Наверху, в ванной, он внимательно разглядел свое лицо в зеркале. Царапины еще были свежими и кровоточили. Черт возьми, как же он предстанет в таком виде перед своими сотрудниками и комиссией по проведению выборов, не говоря уже о масс-медиа и избирателях? Как объяснит, откуда это? Продирался сквозь чащу? Или, может, котенок в доме? Какой идиот ему поверит?
С другой стороны, если их не устроят его объяснения, пусть официально обвинят во лжи и докажут это. Им же ничего не остается, кроме как поверить ему на слово.
Его даже не особенно беспокоило, что Ясмин вдруг взбредет в голову натравить на него репортеров. Правда, был момент, когда он испытал страх под ее леденящим душу взглядом. Но, поостыв, она не станет помышлять о возмездии. В конце концов, она ведь любит его. Сейчас любовь причинила ей страдания, но кто знает, может, завтра все образуется. Кроме всего прочего, она была слишком гордой, чтобы признать свое поражение. Она не могла допустить огласки их неудавшегося романа, выставив себя при этом дурой. Речь ведь шла и о ее карьере, о ее бизнесе, которые она в таком случае ставила бы под удар.

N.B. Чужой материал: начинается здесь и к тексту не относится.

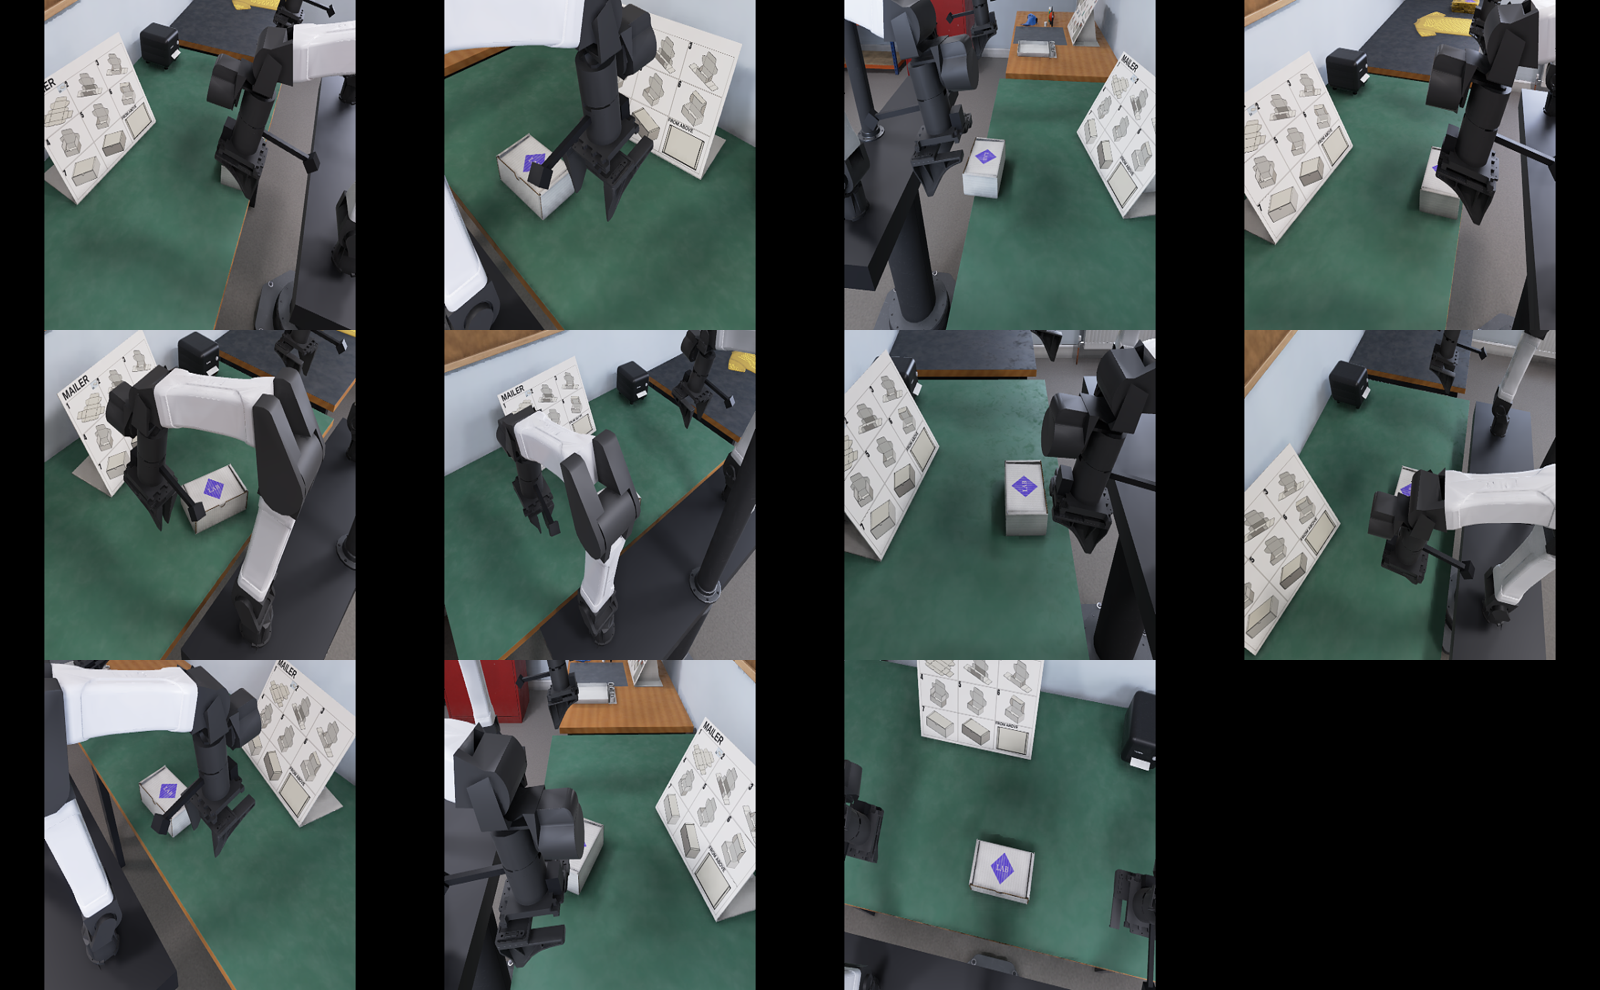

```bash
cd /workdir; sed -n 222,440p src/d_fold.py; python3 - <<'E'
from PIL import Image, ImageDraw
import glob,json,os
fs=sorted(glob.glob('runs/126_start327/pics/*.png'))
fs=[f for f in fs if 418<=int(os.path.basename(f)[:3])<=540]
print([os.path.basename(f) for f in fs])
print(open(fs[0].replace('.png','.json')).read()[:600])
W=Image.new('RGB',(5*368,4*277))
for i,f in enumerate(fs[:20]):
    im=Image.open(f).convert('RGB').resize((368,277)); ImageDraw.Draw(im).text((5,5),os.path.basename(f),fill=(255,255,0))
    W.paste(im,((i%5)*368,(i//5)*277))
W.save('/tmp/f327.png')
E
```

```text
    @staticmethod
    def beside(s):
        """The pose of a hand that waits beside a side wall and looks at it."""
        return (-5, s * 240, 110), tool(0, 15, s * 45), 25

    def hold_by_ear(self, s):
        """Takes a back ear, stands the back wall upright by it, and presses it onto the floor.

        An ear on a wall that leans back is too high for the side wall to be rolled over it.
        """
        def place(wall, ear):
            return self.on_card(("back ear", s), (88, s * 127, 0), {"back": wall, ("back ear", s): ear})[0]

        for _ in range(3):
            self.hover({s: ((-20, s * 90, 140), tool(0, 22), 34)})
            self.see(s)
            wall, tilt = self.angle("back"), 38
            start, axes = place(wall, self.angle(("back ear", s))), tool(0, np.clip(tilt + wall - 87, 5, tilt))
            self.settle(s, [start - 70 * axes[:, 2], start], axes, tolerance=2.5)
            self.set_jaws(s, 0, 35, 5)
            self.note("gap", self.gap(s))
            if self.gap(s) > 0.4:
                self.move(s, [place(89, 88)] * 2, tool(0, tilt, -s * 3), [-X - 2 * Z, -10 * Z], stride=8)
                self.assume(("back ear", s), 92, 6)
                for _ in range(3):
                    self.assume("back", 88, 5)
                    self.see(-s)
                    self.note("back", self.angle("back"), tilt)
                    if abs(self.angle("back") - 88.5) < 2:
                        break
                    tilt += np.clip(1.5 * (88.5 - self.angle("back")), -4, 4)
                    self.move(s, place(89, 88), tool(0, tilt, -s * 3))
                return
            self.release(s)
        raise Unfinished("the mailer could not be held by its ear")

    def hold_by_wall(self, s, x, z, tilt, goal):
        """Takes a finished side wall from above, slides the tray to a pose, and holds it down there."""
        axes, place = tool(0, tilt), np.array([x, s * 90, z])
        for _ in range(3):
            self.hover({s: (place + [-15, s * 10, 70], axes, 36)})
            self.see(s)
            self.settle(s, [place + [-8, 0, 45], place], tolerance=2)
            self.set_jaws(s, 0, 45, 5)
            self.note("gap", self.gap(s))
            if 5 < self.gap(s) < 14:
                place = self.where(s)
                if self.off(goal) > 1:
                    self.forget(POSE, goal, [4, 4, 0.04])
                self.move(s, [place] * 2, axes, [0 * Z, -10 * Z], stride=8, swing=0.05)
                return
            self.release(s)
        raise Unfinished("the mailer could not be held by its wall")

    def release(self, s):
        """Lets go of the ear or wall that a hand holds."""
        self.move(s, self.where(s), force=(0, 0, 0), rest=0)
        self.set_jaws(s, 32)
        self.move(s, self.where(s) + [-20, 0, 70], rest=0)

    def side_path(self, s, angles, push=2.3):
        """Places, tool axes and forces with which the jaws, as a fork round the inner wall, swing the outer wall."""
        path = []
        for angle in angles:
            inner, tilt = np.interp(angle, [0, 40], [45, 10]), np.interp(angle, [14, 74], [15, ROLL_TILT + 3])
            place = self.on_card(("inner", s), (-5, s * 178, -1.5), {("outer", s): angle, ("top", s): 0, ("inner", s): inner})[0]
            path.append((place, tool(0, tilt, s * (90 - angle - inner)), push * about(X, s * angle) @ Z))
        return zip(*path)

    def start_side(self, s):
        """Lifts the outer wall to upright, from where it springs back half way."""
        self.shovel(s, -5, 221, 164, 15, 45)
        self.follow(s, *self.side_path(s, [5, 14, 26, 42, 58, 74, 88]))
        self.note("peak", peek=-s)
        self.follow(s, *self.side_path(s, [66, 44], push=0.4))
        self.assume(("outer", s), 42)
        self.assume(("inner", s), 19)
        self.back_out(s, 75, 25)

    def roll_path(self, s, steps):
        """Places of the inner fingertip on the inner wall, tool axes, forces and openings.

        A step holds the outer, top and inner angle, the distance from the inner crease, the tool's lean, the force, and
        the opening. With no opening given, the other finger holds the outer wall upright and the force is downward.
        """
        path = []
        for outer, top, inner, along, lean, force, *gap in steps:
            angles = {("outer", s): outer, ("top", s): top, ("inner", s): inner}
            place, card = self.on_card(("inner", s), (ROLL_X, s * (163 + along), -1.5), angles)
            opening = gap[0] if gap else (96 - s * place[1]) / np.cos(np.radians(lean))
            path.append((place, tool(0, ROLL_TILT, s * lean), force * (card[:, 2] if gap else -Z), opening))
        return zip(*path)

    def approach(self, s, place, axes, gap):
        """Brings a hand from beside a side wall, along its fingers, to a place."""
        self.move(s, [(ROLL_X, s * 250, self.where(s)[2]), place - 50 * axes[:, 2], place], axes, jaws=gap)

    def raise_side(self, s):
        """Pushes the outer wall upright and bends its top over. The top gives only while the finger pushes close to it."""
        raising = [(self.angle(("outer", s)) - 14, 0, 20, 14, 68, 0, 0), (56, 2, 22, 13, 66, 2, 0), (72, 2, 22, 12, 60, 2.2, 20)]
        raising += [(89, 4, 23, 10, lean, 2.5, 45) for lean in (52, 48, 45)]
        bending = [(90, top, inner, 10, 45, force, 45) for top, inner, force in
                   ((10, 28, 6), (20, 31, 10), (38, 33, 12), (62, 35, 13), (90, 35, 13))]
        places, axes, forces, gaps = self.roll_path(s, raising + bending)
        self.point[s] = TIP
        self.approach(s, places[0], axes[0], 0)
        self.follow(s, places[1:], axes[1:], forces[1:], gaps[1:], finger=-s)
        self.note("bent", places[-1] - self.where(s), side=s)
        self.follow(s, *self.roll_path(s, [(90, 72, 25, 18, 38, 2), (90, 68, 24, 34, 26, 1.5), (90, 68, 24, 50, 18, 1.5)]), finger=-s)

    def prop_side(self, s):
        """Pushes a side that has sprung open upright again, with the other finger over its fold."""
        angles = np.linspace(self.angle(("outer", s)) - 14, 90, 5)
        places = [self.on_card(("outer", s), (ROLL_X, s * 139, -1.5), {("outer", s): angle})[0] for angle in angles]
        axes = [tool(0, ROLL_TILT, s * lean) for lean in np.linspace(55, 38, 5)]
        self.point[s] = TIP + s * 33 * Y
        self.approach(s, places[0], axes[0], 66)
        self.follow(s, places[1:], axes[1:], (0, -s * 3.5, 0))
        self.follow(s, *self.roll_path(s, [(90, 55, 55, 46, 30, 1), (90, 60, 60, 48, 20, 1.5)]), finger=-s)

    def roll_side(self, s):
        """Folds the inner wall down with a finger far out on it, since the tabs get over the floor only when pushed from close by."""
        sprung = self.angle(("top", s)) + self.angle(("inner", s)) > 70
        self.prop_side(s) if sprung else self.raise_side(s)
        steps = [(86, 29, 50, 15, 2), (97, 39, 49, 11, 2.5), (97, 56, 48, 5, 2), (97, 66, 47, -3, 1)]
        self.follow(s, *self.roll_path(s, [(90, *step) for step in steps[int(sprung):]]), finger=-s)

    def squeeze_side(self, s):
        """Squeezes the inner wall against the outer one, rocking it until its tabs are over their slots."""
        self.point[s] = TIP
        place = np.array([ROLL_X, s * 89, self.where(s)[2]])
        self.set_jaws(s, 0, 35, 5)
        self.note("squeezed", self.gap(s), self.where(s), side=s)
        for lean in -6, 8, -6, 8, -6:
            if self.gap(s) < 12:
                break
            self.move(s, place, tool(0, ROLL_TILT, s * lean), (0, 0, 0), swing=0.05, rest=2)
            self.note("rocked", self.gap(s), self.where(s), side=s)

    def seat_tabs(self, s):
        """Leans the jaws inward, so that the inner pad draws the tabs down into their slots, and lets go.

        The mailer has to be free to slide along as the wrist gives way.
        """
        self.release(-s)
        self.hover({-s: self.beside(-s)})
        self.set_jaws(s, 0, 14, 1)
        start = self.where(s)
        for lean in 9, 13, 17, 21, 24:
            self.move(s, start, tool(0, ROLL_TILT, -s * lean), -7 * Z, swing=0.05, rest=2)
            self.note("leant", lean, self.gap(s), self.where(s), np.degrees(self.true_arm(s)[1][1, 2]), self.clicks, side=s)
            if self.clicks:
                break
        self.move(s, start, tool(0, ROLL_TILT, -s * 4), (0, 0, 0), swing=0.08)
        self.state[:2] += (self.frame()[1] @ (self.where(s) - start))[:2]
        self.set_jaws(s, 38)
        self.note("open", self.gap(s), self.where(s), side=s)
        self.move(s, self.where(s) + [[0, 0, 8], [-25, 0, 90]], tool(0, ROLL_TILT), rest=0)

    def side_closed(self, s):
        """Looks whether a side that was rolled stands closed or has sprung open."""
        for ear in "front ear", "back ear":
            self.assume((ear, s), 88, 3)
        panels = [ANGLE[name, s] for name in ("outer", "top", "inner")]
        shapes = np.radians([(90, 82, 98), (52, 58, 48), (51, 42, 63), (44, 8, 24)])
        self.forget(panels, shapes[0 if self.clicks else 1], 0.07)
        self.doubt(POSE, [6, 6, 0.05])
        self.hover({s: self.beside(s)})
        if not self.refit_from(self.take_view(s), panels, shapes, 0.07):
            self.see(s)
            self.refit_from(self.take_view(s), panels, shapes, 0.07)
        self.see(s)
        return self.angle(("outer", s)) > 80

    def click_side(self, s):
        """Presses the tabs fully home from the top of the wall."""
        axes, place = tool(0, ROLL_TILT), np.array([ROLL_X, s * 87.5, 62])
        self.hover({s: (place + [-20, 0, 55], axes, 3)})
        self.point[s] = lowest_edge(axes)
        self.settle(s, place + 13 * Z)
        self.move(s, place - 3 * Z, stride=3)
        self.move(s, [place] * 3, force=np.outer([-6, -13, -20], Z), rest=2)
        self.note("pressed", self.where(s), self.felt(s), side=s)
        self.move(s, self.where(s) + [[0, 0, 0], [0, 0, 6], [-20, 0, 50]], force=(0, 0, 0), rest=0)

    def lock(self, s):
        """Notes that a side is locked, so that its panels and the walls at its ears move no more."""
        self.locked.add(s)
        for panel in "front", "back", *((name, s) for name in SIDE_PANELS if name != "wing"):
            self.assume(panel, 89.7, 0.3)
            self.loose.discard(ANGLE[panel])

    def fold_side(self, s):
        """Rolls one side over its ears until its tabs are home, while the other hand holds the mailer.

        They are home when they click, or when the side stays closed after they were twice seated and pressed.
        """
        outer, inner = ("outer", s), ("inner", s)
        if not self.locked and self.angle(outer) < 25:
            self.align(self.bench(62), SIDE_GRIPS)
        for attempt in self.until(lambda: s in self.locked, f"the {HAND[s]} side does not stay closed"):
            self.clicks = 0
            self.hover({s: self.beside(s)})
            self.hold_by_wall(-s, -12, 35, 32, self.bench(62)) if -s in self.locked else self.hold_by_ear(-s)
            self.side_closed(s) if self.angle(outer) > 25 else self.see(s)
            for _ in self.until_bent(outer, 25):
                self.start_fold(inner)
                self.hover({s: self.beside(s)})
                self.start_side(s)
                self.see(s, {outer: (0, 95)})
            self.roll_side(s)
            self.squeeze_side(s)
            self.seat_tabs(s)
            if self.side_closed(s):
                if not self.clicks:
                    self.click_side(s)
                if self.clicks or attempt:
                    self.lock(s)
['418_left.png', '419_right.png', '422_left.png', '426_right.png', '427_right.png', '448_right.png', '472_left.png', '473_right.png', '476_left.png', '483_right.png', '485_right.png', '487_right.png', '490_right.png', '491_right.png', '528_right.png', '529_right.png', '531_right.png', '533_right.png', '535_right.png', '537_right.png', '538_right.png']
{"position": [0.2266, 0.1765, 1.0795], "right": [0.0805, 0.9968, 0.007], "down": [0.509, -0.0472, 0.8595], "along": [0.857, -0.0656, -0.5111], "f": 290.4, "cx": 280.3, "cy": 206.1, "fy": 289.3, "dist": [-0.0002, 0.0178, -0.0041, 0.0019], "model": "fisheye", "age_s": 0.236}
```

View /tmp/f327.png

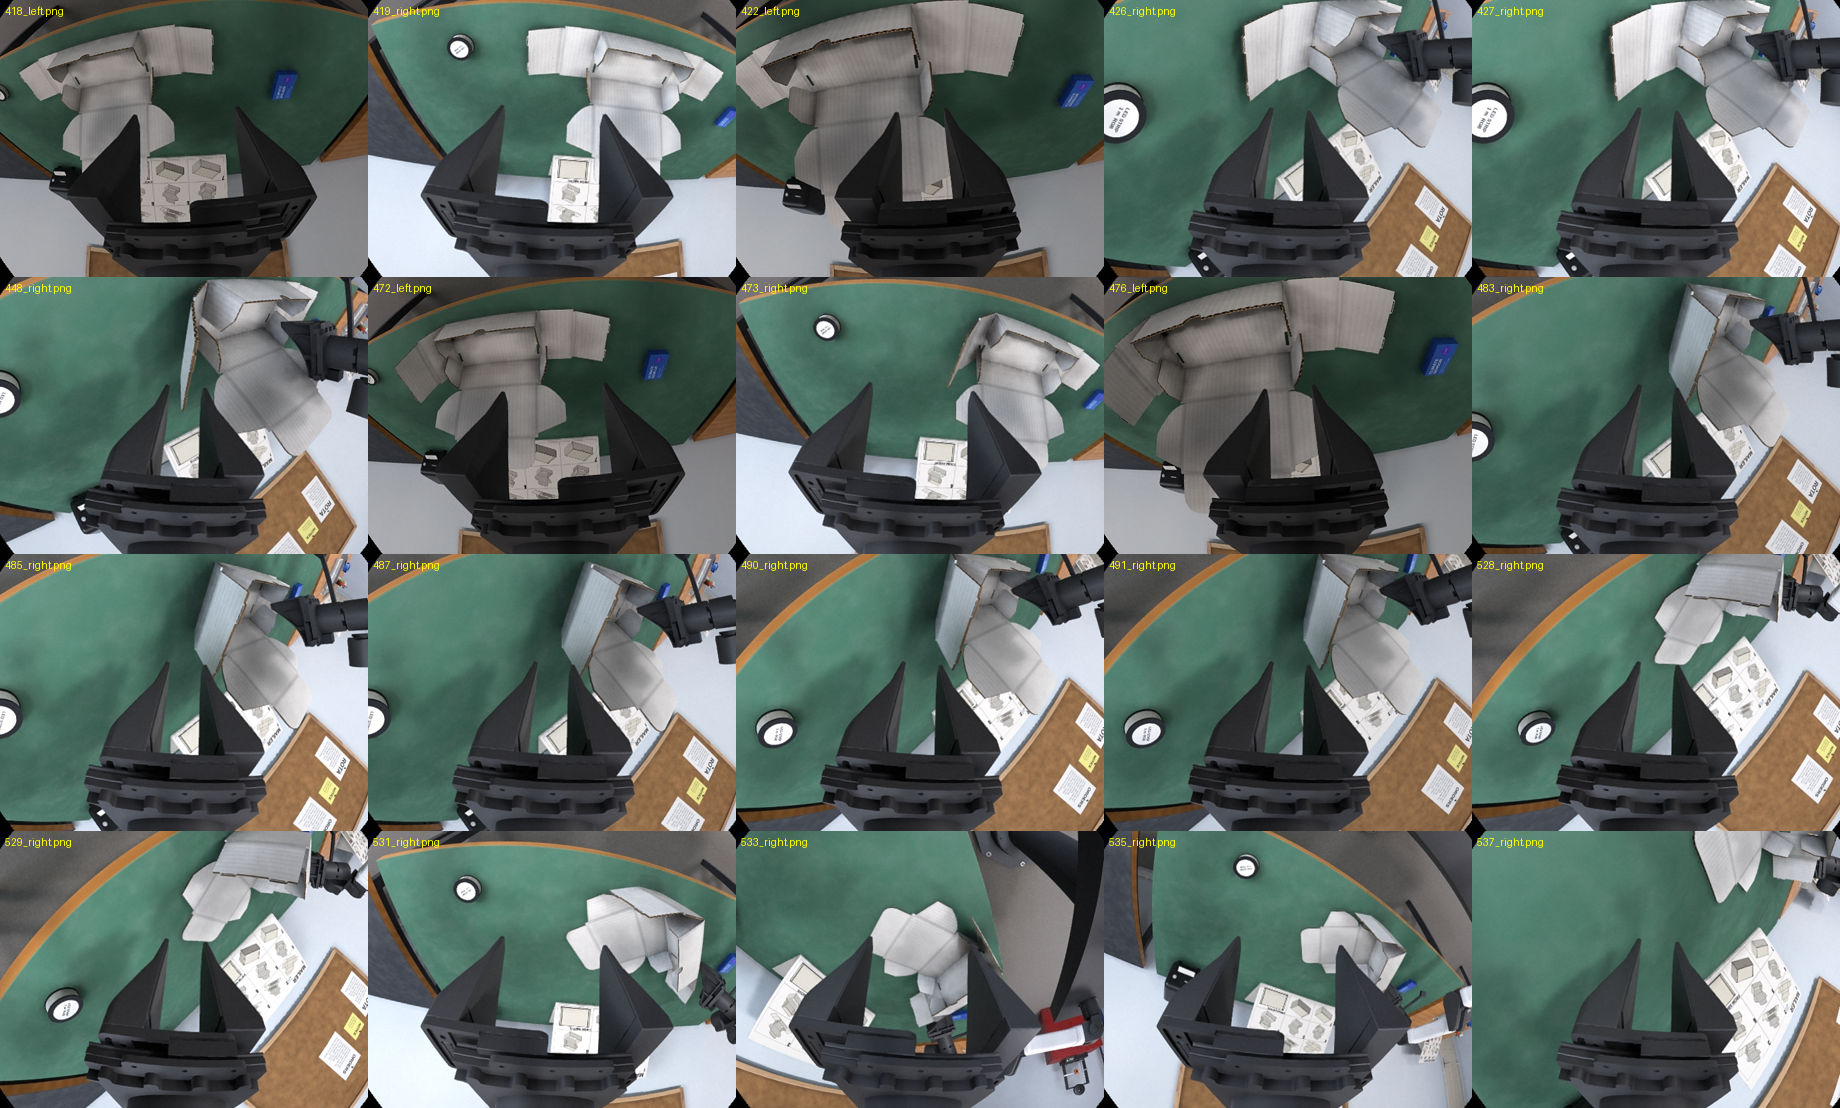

Итак, приведя себе самому все эти доводы и обдумав их, он спускался вниз, будучи уже в довольно оптимистичном расположении духа. Белль нежно поцеловала его и даже изобразила гримасу сочувствия по поводу его израненной щеки.
— Все это уже позади, — сказала она, протягивая мужу бокал в меру охлажденного белого вина. — Расскажи лучше, как прошел твой день.
Супруги мирно беседовали, когда вдруг что-то ударилось в окно. Удар был настолько сильный, что огромное стекло задрожало.
— Что за черт? — Алистер резко обернулся. Белль стремительно вскочила со стула, опрокинув его. Алистер в ужасе смотрел на окно, запачканное кровью и грязью.
Белль зажала рот рукой, чтобы удержаться от крика.
— Господи, — прохрипел Алистер. — Оставайся в доме.
— Алистер…
— Сиди здесь!
Он никогда не отличался завидной храбростью, так что скорее злость заставила его выбежать из дома. С улицы донесся визг покрышек, но было слишком темно, чтобы можно было рассмотреть марку автомобиля или номер.